What’s the beef? Morales is technically from the same Movement Toward Socialism party that currently holds power in La Paz, but he and his erstwhile protegé, President Luis Arce, are in a bitter feud. Both men want to stand for election as president next year, but Morales has been found ineligible by the constitutional court (not that this will stop him).
We’re watching for more clarity about what really went down, and whether Morales still commands the populist charm that kept him in office from 2006-2013.
It’s horse-trading season in Japan after shock election
Japanese Prime Minister Shigeru Ishiba is promising deep internal reforms to the Liberal Democratic Party after voters delivered what he called a “severe judgment” in Sunday’s elections, costing him the majority in the lower house of Parliament. The LDP has ruled since 1955 with only brief interruptions, but it lost 56 seats as voters expressed frustration with a funding scandal that has tarnished the party’s image with corruption and entitlement.
An unforced error?

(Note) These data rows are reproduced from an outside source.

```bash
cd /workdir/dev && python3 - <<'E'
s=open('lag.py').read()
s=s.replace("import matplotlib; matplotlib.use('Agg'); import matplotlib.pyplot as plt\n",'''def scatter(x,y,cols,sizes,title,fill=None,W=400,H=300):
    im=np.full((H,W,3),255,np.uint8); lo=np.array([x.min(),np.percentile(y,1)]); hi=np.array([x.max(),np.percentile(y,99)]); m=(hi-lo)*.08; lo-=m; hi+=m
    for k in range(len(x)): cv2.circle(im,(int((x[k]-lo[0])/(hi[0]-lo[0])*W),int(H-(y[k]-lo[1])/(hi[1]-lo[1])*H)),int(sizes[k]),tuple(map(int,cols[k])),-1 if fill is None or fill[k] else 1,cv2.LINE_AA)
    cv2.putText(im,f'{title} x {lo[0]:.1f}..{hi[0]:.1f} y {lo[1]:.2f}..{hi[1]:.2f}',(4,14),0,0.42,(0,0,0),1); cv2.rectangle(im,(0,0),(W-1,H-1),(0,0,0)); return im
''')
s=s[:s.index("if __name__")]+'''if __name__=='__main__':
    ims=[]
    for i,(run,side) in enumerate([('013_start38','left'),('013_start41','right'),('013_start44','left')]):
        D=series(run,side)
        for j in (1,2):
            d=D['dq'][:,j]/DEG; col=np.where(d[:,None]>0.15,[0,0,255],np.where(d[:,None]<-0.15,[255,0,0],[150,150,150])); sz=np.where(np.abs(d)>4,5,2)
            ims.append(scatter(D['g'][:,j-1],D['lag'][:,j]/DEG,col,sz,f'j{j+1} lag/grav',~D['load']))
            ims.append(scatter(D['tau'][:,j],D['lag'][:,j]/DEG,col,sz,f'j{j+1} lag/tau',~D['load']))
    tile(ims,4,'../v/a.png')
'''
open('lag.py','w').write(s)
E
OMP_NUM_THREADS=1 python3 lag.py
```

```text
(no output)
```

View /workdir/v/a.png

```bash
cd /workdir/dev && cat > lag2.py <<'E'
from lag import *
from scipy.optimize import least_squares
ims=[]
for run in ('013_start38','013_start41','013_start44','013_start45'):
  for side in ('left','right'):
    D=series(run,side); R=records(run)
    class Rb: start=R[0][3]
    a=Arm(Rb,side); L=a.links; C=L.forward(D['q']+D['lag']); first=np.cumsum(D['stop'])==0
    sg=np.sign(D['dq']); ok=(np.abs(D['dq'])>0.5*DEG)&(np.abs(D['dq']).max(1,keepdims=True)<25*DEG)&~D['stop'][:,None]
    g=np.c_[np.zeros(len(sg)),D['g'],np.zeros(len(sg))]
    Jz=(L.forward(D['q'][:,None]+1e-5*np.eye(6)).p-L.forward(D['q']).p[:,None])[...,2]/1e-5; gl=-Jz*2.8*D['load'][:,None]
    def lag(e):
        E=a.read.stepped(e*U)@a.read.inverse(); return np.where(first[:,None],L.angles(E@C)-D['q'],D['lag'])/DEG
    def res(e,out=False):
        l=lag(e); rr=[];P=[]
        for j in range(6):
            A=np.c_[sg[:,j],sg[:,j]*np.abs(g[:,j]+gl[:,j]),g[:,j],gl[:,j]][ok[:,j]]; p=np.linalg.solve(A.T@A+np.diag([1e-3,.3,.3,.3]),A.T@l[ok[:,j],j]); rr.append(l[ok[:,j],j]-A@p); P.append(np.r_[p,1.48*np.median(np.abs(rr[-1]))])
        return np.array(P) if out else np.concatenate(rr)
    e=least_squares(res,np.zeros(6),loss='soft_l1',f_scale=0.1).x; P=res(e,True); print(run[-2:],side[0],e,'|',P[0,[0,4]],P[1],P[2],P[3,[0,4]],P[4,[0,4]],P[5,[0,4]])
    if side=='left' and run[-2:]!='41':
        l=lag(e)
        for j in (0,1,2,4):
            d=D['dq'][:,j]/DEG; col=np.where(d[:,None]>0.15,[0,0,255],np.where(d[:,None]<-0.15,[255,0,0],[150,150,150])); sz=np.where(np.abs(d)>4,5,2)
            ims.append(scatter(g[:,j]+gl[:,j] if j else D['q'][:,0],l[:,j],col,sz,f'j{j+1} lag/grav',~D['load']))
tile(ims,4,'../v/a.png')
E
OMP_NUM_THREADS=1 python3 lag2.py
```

The PM only came to power on Oct. 1 in an internal party vote after his predecessor, Fumio Kishida, stepped down. Ishiba could have waited up to a year to call an election but wanted to win a mandate from voters quickly. A little patience might have paid off – and given him time to move away from the scandal and work on Japan’s sluggish economy.
What’s next? Ishiba has 30 days to form a coalition, and he will need to include an extra partner beyond traditional allies from the Komeito party. The most likely contender is the Democratic Party for the People, a fellow center-right party that saw its seat count rise from 7 to 28, but its leader is playing hardball. Yuichiro Tamaki says he would prefer to work with the LDP on an issue-by-issue basis — which would mean catering to his needs on every vote.
Will the US-Japan alliance suffer? Not likely. The alliance is a point of broad consensus in Tokyo, but plans to amp up Japanese defense may need to take a backseat.